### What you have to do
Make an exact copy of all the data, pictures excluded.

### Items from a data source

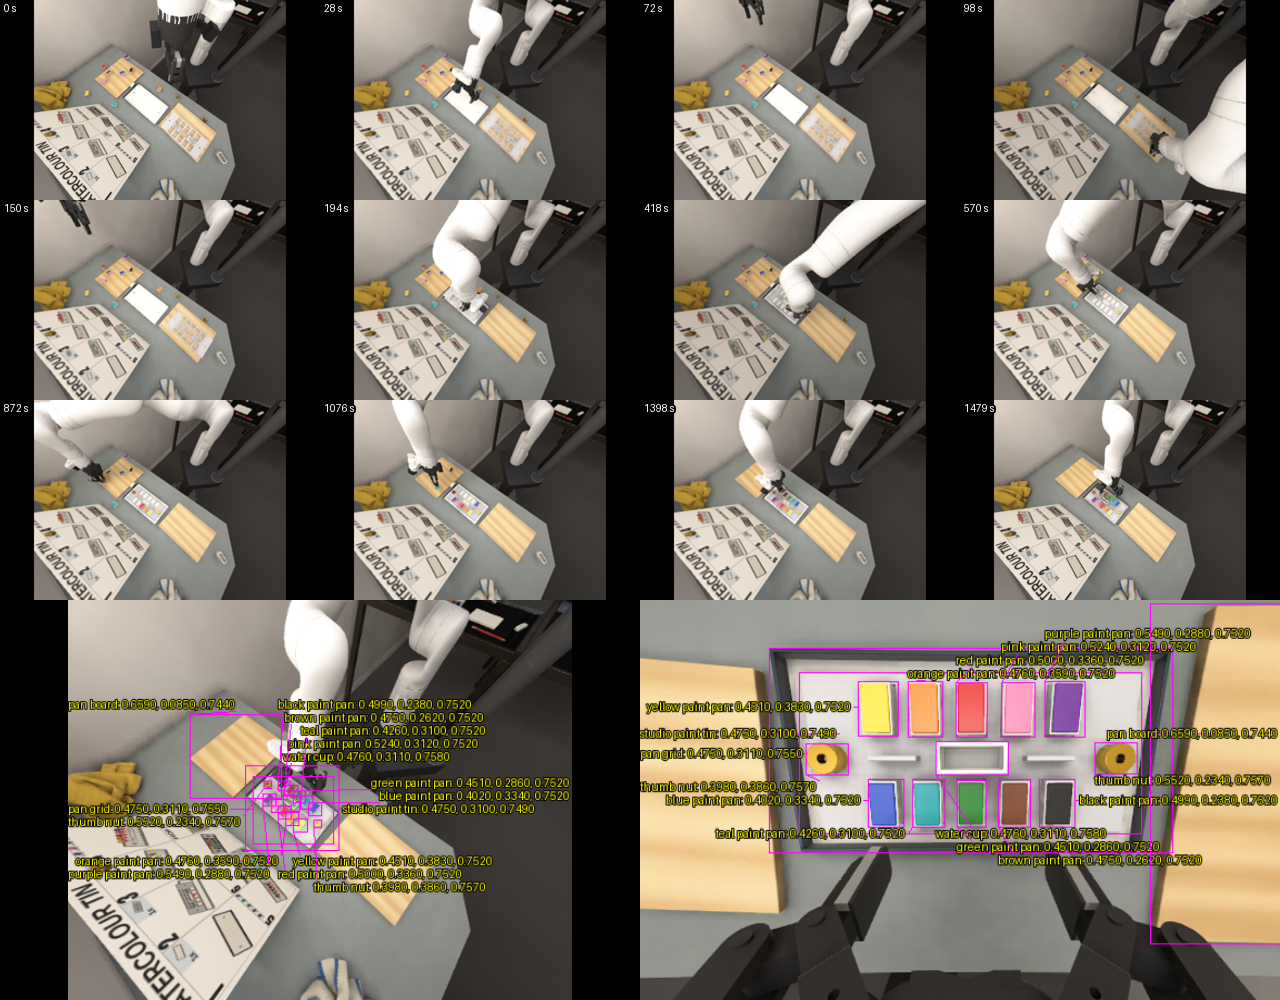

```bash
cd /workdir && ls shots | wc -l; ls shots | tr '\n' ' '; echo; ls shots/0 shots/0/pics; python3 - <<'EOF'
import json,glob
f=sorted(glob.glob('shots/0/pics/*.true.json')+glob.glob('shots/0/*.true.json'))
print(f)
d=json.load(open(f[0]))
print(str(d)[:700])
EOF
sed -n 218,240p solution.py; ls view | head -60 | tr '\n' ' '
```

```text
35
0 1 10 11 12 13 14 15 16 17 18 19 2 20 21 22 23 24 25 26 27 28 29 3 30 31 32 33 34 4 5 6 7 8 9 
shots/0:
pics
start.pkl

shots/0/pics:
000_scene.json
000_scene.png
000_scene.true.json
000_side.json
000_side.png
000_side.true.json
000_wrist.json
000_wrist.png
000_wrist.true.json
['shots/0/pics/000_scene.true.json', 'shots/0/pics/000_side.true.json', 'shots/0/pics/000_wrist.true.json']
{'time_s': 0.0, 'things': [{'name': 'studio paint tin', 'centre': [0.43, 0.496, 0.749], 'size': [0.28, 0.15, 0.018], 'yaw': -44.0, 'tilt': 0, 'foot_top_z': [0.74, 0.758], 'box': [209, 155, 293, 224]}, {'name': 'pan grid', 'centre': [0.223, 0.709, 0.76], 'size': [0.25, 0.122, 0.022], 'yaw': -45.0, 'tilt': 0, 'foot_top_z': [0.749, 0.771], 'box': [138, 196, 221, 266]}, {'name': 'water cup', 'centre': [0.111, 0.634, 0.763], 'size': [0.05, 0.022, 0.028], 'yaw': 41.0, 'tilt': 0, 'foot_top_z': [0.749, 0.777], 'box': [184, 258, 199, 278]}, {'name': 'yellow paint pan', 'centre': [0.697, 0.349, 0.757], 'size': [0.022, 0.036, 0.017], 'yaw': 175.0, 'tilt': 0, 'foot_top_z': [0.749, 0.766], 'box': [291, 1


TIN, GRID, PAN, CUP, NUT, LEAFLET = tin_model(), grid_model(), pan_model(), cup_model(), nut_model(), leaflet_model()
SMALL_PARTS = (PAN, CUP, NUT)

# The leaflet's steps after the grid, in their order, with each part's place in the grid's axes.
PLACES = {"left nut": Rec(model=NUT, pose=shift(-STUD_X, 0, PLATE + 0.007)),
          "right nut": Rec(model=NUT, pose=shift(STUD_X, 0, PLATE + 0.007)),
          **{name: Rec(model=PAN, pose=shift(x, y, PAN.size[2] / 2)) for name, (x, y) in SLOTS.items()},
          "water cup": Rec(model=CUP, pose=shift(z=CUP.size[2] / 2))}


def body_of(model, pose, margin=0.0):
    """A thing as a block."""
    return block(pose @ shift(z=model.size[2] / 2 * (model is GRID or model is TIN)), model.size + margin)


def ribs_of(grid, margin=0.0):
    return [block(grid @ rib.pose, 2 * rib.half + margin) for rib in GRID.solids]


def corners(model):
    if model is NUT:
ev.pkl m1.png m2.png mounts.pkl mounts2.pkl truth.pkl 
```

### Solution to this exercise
```bash
cd /workdir && ls shots | wc -l; ls shots | tr '\n' ' '; echo; ls shots/0 shots/0/pics; python3 - <<'EOF'
import json,glob
f=sorted(glob.glob('shots/0/pics/*.true.json')+glob.glob('shots/0/*.true.json'))
print(f)
d=json.load(open(f[0]))
print(str(d)[:700])
EOF
sed -n 218,240p solution.py; ls view | head -60 | tr '\n' ' '
```

```text
35
0 1 10 11 12 13 14 15 16 17 18 19 2 20 21 22 23 24 25 26 27 28 29 3 30 31 32 33 34 4 5 6 7 8 9 
shots/0:
pics
start.pkl

shots/0/pics:
000_scene.json
000_scene.png
000_scene.true.json
000_side.json
000_side.png
000_side.true.json
000_wrist.json
000_wrist.png
000_wrist.true.json
['shots/0/pics/000_scene.true.json', 'shots/0/pics/000_side.true.json', 'shots/0/pics/000_wrist.true.json']
{'time_s': 0.0, 'things': [{'name': 'studio paint tin', 'centre': [0.43, 0.496, 0.749], 'size': [0.28, 0.15, 0.018], 'yaw': -44.0, 'tilt': 0, 'foot_top_z': [0.74, 0.758], 'box': [209, 155, 293, 224]}, {'name': 'pan grid', 'centre': [0.223, 0.709, 0.76], 'size': [0.25, 0.122, 0.022], 'yaw': -45.0, 'tilt': 0, 'foot_top_z': [0.749, 0.771], 'box': [138, 196, 221, 266]}, {'name': 'water cup', 'centre': [0.111, 0.634, 0.763], 'size': [0.05, 0.022, 0.028], 'yaw': 41.0, 'tilt': 0, 'foot_top_z': [0.749, 0.777], 'box': [184, 258, 199, 278]}, {'name': 'yellow paint pan', 'centre': [0.697, 0.349, 0.757], 'size': [0.022, 0.036, 0.017], 'yaw': 175.0, 'tilt': 0, 'foot_top_z': [0.749, 0.766], 'box': [291, 1


TIN, GRID, PAN, CUP, NUT, LEAFLET = tin_model(), grid_model(), pan_model(), cup_model(), nut_model(), leaflet_model()
SMALL_PARTS = (PAN, CUP, NUT)

# The leaflet's steps after the grid, in their order, with each part's place in the grid's axes.
PLACES = {"left nut": Rec(model=NUT, pose=shift(-STUD_X, 0, PLATE + 0.007)),
          "right nut": Rec(model=NUT, pose=shift(STUD_X, 0, PLATE + 0.007)),
          **{name: Rec(model=PAN, pose=shift(x, y, PAN.size[2] / 2)) for name, (x, y) in SLOTS.items()},
          "water cup": Rec(model=CUP, pose=shift(z=CUP.size[2] / 2))}


def body_of(model, pose, margin=0.0):
    """A thing as a block."""
    return block(pose @ shift(z=model.size[2] / 2 * (model is GRID or model is TIN)), model.size + margin)


def ribs_of(grid, margin=0.0):
    return [block(grid @ rib.pose, 2 * rib.half + margin) for rib in GRID.solids]


def corners(model):
    if model is NUT:
ev.pkl m1.png m2.png mounts.pkl mounts2.pkl truth.pkl 
```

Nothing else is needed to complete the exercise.